The Crossroads is where, in the late 1920s, a young man named Robert Johnson was instructed to take his guitar at midnight. He was met by the devil, in the form of a giant black man, who tuned the guitar and handed it back to him in return for his soul. In exchange, the devil granted Johnson blues immortality.
Johnson died in 1938 when he was just 27 and his entire recorded output consisted of just 29 songs. But the devil was good to his word. His songs are still being covered and guitar legends like Keith Richards and Eric Clapton revere him. (Clapton recorded two albums in tribute to Johnson’s influence.)

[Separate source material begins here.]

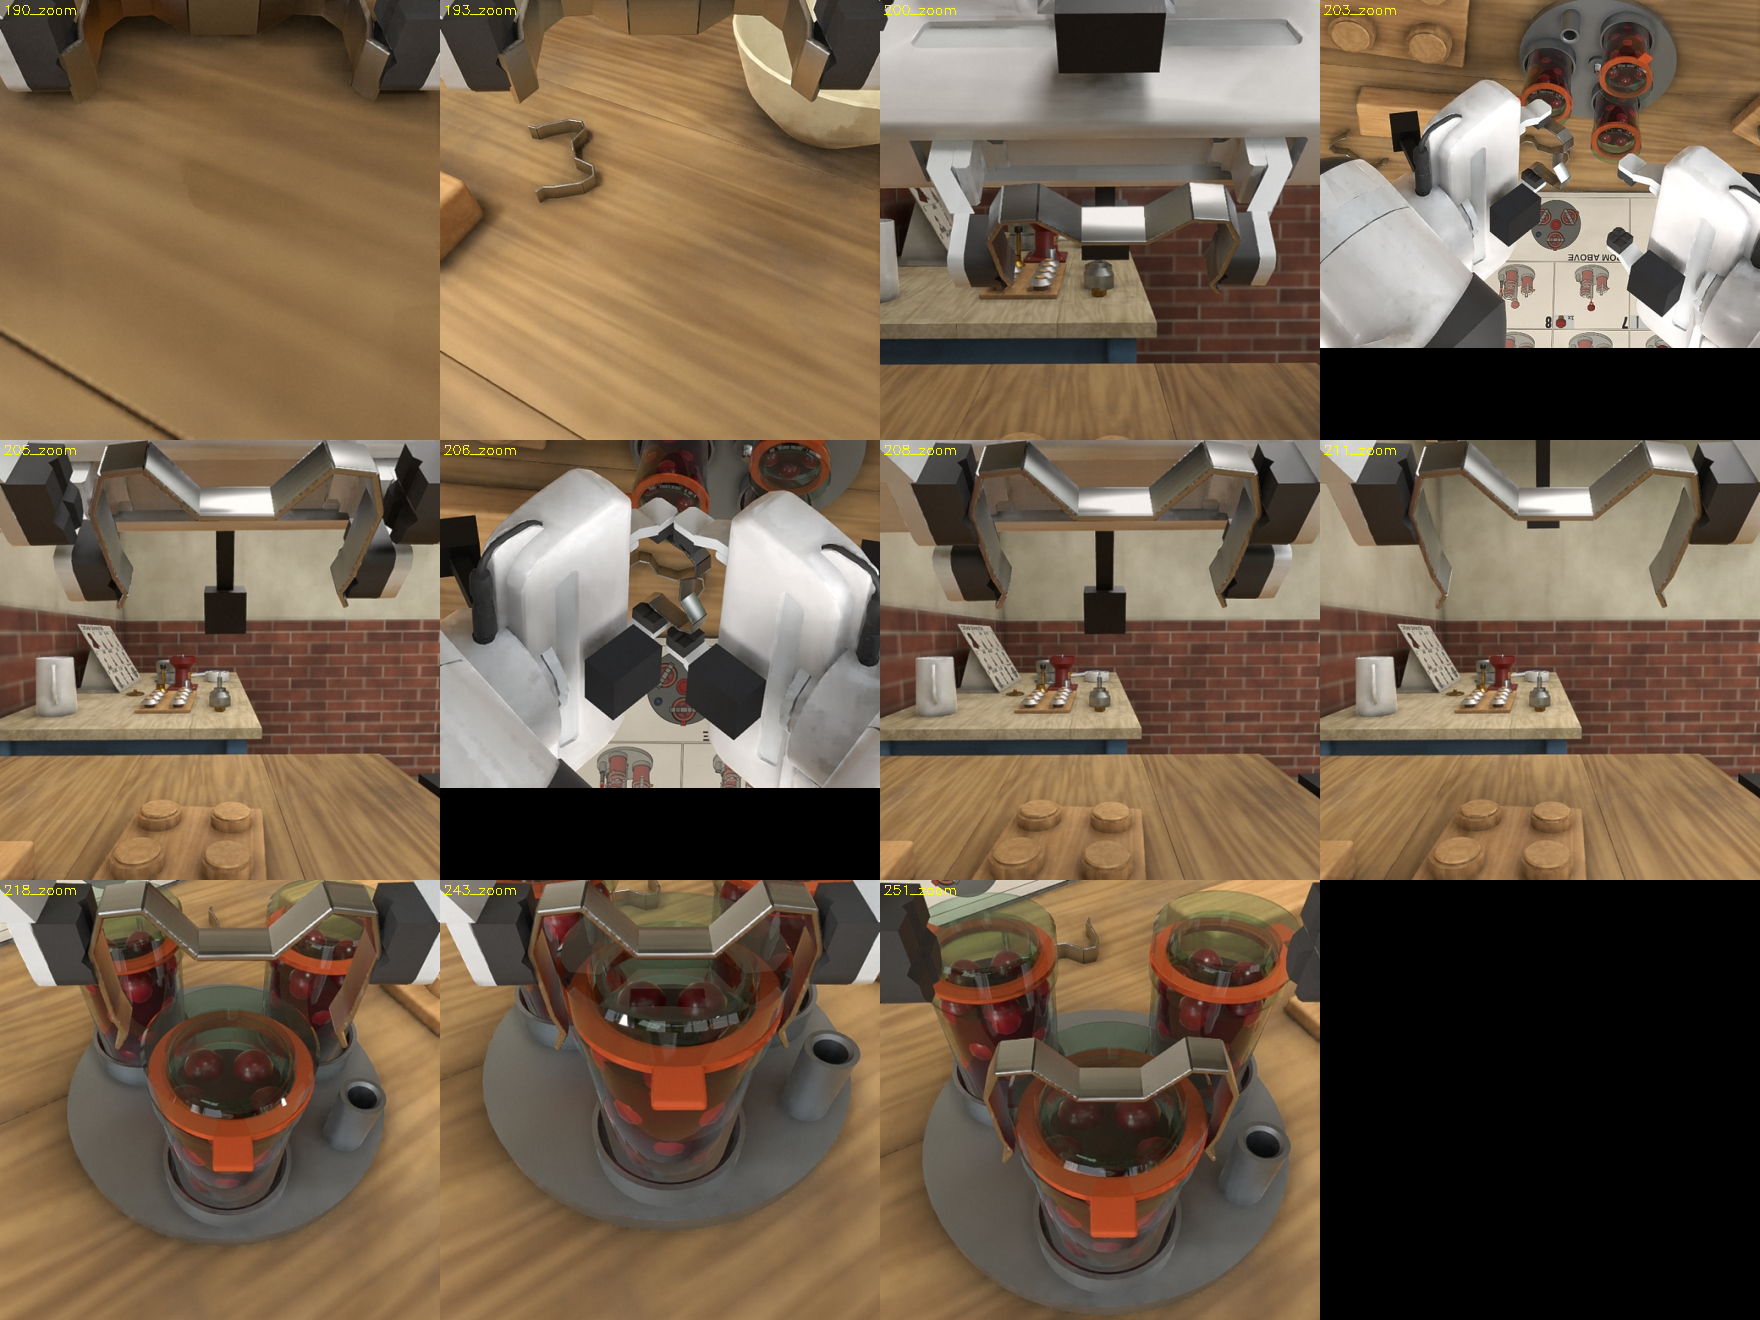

Even apart from Johnson’s music, his whole existence is other-worldly. Three marriage certificates in his name put his birth at three different dates. Only two photographs of him exist. Three locations claim to be the resting place of his remains.
But Clarksdale is in the northern part of the Mississippi, 360 miles from Biloxi (and only 40 miles from Tunica). Nevertheless – and B.J. Nemeth witnessed this – I swore that if I qualified for the Main Event and found someone with a fast car, I would immediately make the 720-mile round trip, stopping just long enough at a Church’s Chicken parking lot (one of several places that claims to be the actual crossroads) to offer my soul to the devil in exchange for a WPT title.
I sensed that B.J. thought that was drastic. “What’s my alternative?” I ask him. “See if I can find some rich guy to just hand over a sack of money?”
“Funny you should say that, Michael. I just saw Erick Lindgren walk into the bar. I heard he backs a lot of players.”
Hmmmmmmm. There have more been ridiculous schemes. “When did you see Erick go in?”
I was disappointed when B.J. told me Lindgren had just walked in. With my satellite starting in just a few minutes, I figured no way was E-Dog drunk enough to take a flier on me.
Not only that, but there was the matter of my expenses. Full Tilt was paying them. I’m not sure if they were paying them with the idea that I was a player first and a writer only when I ran out of chips, but I did know one thing: They were definitely NOT paying me to pester members of Team Full Tilt for money.
I ran upstairs to my date with destiny, or at least with Mr. 200.